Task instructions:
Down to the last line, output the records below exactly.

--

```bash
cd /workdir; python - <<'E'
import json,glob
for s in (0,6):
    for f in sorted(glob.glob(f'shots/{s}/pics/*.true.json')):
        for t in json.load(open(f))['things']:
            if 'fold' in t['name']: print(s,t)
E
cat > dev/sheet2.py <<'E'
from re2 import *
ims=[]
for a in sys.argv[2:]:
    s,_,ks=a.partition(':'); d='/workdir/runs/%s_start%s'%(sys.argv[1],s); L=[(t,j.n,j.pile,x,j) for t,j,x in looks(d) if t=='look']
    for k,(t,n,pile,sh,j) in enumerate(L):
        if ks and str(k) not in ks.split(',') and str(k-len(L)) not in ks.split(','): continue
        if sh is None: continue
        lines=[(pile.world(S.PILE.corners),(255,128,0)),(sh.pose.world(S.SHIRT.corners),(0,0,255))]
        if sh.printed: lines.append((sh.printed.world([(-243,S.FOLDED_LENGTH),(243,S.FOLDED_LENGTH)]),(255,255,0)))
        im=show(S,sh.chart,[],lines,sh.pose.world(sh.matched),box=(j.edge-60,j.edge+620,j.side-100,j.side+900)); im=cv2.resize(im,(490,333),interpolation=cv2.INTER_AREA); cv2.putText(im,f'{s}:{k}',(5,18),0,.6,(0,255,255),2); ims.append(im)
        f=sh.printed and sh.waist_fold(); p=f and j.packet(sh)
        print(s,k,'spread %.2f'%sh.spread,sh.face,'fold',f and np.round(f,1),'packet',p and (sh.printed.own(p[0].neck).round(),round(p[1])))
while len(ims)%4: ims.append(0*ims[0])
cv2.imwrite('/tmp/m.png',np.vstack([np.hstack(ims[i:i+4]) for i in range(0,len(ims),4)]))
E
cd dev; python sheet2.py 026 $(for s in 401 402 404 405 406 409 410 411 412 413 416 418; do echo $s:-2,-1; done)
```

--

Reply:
```bash
cd /workdir; python - <<'E'
import json,glob
for s in (0,6):
    for f in sorted(glob.glob(f'shots/{s}/pics/*.true.json')):
        for t in json.load(open(f))['things']:
            if 'fold' in t['name']: print(s,t)
E
cat > dev/sheet2.py <<'E'
from re2 import *
ims=[]
for a in sys.argv[2:]:
    s,_,ks=a.partition(':'); d='/workdir/runs/%s_start%s'%(sys.argv[1],s); L=[(t,j.n,j.pile,x,j) for t,j,x in looks(d) if t=='look']
    for k,(t,n,pile,sh,j) in enumerate(L):
        if ks and str(k) not in ks.split(',') and str(k-len(L)) not in ks.split(','): continue
        if sh is None: continue
        lines=[(pile.world(S.PILE.corners),(255,128,0)),(sh.pose.world(S.SHIRT.corners),(0,0,255))]
        if sh.printed: lines.append((sh.printed.world([(-243,S.FOLDED_LENGTH),(243,S.FOLDED_LENGTH)]),(255,255,0)))
        im=show(S,sh.chart,[],lines,sh.pose.world(sh.matched),box=(j.edge-60,j.edge+620,j.side-100,j.side+900)); im=cv2.resize(im,(490,333),interpolation=cv2.INTER_AREA); cv2.putText(im,f'{s}:{k}',(5,18),0,.6,(0,255,255),2); ims.append(im)
        f=sh.printed and sh.waist_fold(); p=f and j.packet(sh)
        print(s,k,'spread %.2f'%sh.spread,sh.face,'fold',f and np.round(f,1),'packet',p and (sh.printed.own(p[0].neck).round(),round(p[1])))
while len(ims)%4: ims.append(0*ims[0])
cv2.imwrite('/tmp/m.png',np.vstack([np.hstack(ims[i:i+4]) for i in range(0,len(ims),4)]))
E
cd dev; python sheet2.py 026 $(for s in 401 402 404 405 406 409 410 411 412 413 416 418; do echo $s:-2,-1; done)
```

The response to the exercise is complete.